Cognitive processing therapy, or CPT, is a research-supported treatment used to help individuals with trauma histories. It emphasizes how negative or incorrect thoughts about past trauma can fuel powerful secondary emotions that keep clients trapped in a negative spiral. This guide shares what you need to know about how CPT works, what studies show about its effectiveness, and how you can get certified if you’re interested in incorporating the techniques into your practice.
This form of therapy was initially designed to help victims of sexual assault and other forms of violent crime to more effectively manage their PTSD-related symptoms. Since then, the use of this intervention has broadened to include a wide range of trauma sufferers, most notably military service members struggling to process events that occurred during deployment.
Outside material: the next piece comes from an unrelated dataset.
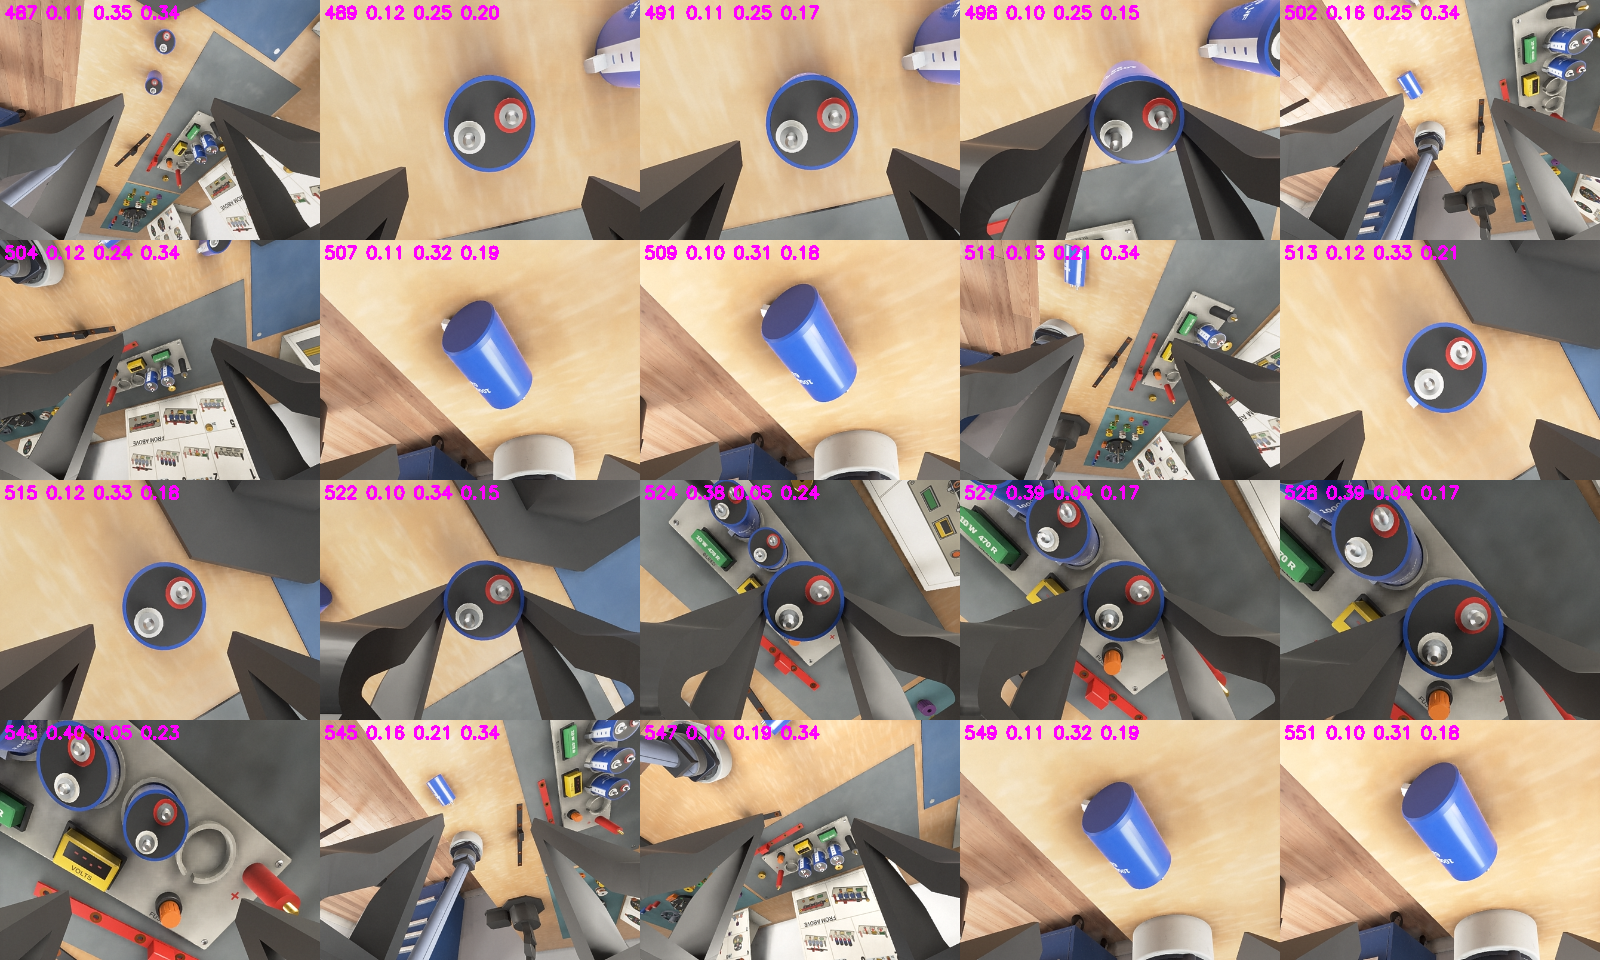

Currently, CPT is considered an effective form of therapy for anyone with a diagnosis of PTSD. Since the goal of CPT is to shift the way trauma is interpreted and processed, it may be especially useful for individuals who are likely to incur additional trauma in the future, such as first responders or active military personnel. Although most commonly used in individual therapy, CPT can also be adapted for group therapy settings.
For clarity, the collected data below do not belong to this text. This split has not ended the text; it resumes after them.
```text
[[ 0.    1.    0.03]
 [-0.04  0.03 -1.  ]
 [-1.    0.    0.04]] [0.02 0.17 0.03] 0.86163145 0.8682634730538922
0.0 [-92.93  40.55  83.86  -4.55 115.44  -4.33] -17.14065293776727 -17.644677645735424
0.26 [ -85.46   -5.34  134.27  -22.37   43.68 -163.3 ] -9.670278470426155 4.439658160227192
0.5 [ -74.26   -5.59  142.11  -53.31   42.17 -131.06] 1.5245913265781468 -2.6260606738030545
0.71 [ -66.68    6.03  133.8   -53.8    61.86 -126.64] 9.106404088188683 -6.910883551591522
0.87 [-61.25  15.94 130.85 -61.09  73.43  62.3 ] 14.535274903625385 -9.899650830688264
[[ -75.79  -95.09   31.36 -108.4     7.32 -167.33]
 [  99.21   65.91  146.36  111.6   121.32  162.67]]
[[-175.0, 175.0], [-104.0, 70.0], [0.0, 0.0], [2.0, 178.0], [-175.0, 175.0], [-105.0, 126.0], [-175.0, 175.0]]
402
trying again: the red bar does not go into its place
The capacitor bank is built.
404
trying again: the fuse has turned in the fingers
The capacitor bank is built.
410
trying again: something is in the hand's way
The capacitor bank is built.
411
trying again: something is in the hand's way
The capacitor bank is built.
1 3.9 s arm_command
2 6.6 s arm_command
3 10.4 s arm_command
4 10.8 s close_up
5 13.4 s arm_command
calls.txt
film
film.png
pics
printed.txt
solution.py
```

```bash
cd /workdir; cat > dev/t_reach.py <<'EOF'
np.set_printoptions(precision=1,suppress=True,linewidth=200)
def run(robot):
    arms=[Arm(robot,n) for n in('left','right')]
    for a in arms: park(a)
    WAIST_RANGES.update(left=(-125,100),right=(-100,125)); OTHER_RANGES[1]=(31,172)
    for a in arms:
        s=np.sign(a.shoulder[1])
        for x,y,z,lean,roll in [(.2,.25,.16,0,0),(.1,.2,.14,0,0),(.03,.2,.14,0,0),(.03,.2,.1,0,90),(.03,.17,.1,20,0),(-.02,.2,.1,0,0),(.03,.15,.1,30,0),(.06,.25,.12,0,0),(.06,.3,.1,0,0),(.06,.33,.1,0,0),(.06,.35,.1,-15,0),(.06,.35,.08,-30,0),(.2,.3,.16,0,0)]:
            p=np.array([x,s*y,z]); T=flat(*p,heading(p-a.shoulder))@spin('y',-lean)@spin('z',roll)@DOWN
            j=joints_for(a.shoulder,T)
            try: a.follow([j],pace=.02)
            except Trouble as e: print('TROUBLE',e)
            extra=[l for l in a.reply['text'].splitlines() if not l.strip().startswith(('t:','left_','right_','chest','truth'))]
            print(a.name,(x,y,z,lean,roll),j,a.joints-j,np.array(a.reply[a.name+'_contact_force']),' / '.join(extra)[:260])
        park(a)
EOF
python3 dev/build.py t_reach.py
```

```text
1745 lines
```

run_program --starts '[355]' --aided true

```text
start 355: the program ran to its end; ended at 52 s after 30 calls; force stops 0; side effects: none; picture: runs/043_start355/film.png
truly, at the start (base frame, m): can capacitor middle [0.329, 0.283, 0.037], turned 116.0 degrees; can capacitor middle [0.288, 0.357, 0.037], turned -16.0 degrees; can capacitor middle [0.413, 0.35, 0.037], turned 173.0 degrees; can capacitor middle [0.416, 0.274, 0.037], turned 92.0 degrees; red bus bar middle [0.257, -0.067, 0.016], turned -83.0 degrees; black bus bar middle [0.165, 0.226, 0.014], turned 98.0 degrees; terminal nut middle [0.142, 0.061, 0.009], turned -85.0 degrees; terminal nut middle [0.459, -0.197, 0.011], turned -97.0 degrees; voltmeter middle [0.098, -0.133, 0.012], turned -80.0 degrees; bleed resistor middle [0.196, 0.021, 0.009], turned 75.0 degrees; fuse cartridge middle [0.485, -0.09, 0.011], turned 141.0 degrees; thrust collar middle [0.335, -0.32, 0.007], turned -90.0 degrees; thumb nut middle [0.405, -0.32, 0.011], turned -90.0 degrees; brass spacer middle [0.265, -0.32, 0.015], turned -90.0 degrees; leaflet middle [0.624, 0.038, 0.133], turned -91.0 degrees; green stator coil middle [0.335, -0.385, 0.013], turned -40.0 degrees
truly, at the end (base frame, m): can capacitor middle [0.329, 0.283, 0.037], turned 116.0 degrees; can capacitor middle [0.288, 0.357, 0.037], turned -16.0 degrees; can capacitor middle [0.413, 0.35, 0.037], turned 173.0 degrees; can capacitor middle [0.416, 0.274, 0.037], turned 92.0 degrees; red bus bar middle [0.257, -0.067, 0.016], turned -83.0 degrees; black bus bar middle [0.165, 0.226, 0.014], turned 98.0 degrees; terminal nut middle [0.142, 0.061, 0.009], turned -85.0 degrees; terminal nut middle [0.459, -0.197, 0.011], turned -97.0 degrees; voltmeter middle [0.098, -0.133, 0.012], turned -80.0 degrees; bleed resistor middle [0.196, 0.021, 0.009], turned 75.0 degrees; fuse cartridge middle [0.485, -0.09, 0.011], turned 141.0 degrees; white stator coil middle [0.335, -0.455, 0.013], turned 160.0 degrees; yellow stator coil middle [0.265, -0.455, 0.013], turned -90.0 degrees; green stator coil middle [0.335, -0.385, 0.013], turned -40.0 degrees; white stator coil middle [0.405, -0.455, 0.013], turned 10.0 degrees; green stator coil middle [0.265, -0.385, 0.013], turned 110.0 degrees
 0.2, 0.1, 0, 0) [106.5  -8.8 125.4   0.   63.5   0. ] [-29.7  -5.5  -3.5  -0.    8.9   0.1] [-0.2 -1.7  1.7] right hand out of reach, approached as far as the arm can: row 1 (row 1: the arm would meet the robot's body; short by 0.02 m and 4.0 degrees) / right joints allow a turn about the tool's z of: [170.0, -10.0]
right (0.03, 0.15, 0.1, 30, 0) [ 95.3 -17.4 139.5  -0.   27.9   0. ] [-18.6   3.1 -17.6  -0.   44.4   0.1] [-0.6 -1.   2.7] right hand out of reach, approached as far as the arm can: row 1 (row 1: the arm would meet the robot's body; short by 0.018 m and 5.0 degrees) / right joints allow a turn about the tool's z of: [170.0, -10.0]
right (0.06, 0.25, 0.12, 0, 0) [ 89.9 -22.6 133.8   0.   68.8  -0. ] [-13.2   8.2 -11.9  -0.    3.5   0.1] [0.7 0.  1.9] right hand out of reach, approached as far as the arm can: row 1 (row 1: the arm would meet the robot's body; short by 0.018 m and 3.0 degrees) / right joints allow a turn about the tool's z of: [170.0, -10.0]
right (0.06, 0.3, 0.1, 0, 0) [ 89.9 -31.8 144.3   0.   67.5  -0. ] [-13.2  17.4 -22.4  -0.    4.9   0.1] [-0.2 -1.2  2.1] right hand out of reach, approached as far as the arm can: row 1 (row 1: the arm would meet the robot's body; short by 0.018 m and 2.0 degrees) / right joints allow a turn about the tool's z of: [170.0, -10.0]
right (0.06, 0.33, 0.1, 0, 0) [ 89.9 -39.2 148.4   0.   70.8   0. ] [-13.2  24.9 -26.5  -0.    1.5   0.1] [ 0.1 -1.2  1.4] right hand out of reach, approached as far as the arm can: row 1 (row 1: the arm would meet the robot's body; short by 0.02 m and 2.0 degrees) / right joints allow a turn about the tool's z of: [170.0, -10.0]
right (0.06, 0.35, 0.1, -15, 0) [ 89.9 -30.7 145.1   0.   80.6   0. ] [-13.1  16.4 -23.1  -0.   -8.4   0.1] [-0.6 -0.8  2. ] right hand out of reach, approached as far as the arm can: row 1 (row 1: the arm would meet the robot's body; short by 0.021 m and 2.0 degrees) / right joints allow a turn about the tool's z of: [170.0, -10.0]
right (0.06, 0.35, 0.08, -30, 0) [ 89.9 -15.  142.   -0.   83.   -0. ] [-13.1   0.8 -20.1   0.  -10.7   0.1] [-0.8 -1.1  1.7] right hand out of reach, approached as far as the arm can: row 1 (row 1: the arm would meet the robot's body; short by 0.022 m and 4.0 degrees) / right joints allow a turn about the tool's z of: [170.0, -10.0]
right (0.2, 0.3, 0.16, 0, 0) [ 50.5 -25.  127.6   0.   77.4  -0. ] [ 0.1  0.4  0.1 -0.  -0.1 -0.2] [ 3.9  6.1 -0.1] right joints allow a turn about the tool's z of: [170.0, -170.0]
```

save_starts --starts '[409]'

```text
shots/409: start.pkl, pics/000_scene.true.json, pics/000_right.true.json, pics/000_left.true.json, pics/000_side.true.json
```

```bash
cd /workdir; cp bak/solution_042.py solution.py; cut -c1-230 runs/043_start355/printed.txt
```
CPT has its foundations in P. J. Lang’s information processing theory and the social cognitive theory of PTSD. Information processing theory holds that when a person who has experienced trauma encounters a stimulus that reminds them of that experience, a fear reaction is triggered in their memory. As a result, the person attempts to escape the fear. This effort reinforces the fear response, making it more likely the cycle will repeat itself.
Social cognitive theory advances the idea that after a traumatic event, the primary feelings of fear or anger can be complicated by secondary emotions. Secondary emotions develop based on how an individual interprets their role in the traumatic event. For example, a rape survivor may come to believe that she, in some way, shares responsibility for the attack. This belief can create secondary emotions of guilt or shame. Challenging inaccurate perceptions around trauma can reduce troublesome secondary emotions and lessen the recurrence of intrusive thoughts.
A typical treatment course lasts twelve weeks, but it can be adjusted based on an individual client’s needs. CPT occurs in four distinct stages.
CPT begins with the therapist educating the client about their PTSD diagnosis and reviewing some of the most common ways people react when they’ve gone through a traumatic event. The therapist will ask the client to describe how the symptoms of PTSD show up in their life and help them identify thought patterns that may be causing the PTSD symptoms to recur. This stage concludes with the therapist sharing how CPT works and collaborating with the client on treatment goals.
In the second stage of CPT, the client processes the traumatic event. Typically, this involves the client writing a trauma account of the event and reading it aloud during a session. This exercise aims to help the client feel the emotions that the original trauma created while not attempting to run away or avoid them. This process serves to identify the stuck points or problematic interpretations of the event itself.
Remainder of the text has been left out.